Кит обернулся. Она была права. Она была лучше. Если молодая пташка показывает свою фотку, снятую, скажем, год или два назад, то думаешь, что на ней она так же хороша, как сейчас, только — э-э — новее. Но с Ник все обстоит иначе, к ней это не относится. Одни только глаза, одни лишь зрачки… выглядят так, словно побывали повсюду. В чем же тут дело? Классным пташкам — и некоторым заграничным пташкам тоже — порою требуется время, чтобы их телеса сделались привлекательными. Они умащивают себя разными притираниями. Массаж, то-се…. ТВ. Праздные, блин, богачки… Классная телка, думал он, вот только почему она не в юбке? А в этих мешковатых штанах (не дешевых, однако), настолько раздутых в самых интересных местах, что они не дают никакой возможности представить, какие формы под собой укрывают.

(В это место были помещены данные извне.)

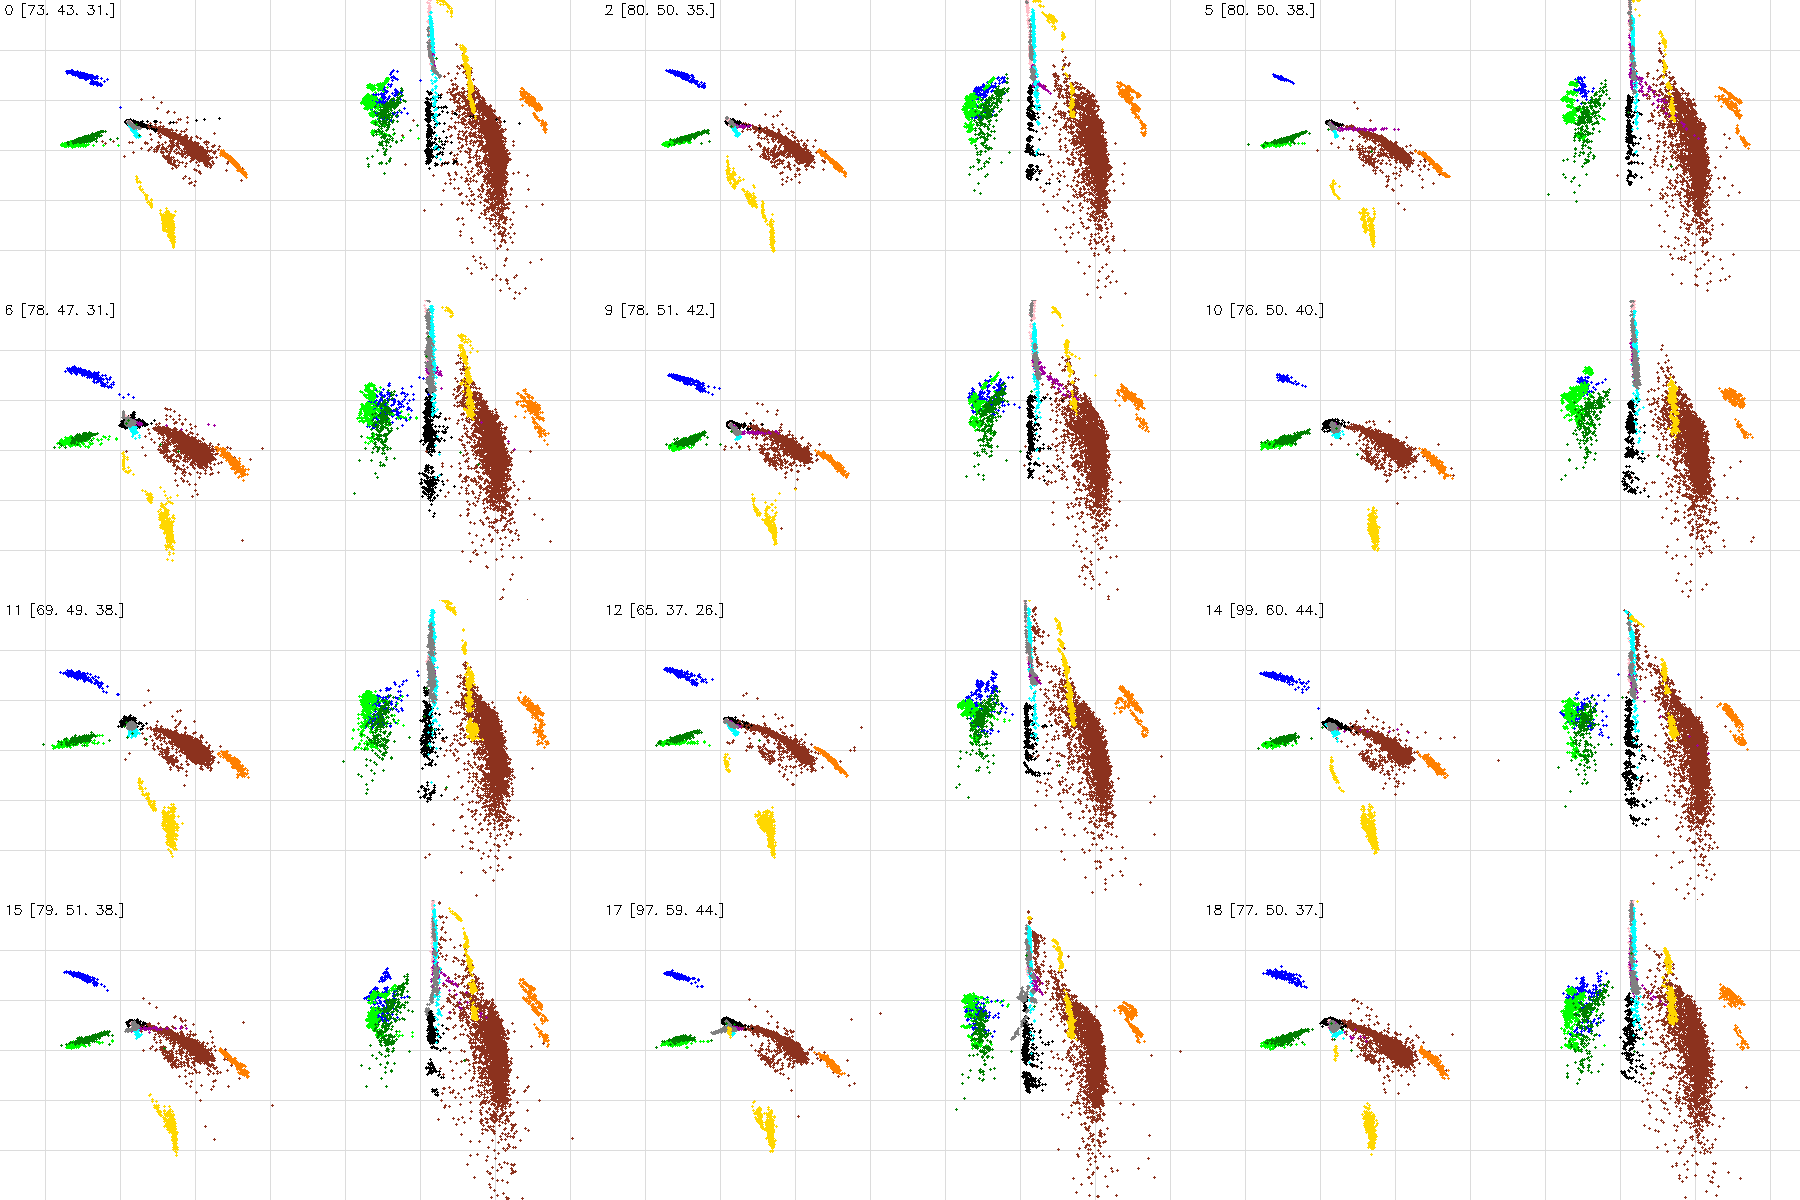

— Олд Грэндэд! — сказал Кит и легонько кашлянул. — Идет, Ник. Твоя скорость — заметано. Уважаю. И буду, это, упражняться в воздержании. Но… дай мне хоть что-нибудь. Чтоб мне тепло было ночью. Покажи, что не безразлична ко мне.
— Николь, а не Ник. Разумеется, — сказала она, наклоняясь вперед и показывая, что она к нему не безразлична.
— Ммм…
— Слушай! Я могу показать тебе еще кое-что.
Она открыла шкаф, и там, прикнопленная к задней стенке, обнаружилась афиша пьесы, долгое время шедшей в Брайтоне. На ней в полный рост красовалась Николь в тунике и черном трико; упираясь руками в бедра, она глядела через плечо, а дикую ее улыбку графически оттеняли слова: «Джек и бобовый стебель».
— Ну и как тебе? — спросила она со смехом.
— Бенедиктин! — сказал Кит. — Джим Бим! Порно!
— …Что? — опешив, сказала Николь.
Домашняя библиотека Кита Таланта… Книг в ней было немного. Немного книг было и у него в гараже. Но несколько книг там все же имелось.
Числом их было шесть: «A-D», «E-K», «L-R» и «S-Z» (ибо современный жулик в огромной, до белого каления доводящей степени зависит от телефона), «Дартс: овладение дисциплиной», а также красный блокнот, который не имел никакого другого названия, кроме как «Тетрадь для студентов — Арт. 138 — С перфорацией для подшивки», и который, возможно, следовало бы окрестить более значительно: «Дневник дартиста». А то и попроще: «Жизнь Кита Таланта». Именно сюда заносил Кит заветные свои мысли, большинство из которых (но не все) были связаны с игрою в дартс. Например:
У тибя может быть такой большой дом что в нем ты сможеш разместить несколько площадок для метания, а ни одну. Где к томуже мало света.
Или:
Нужно упражняцца в финишировании. Нужно. К доске подходи как к свитыне. Можно быть сильнее всех на свете но что толку если не умееш финишировать.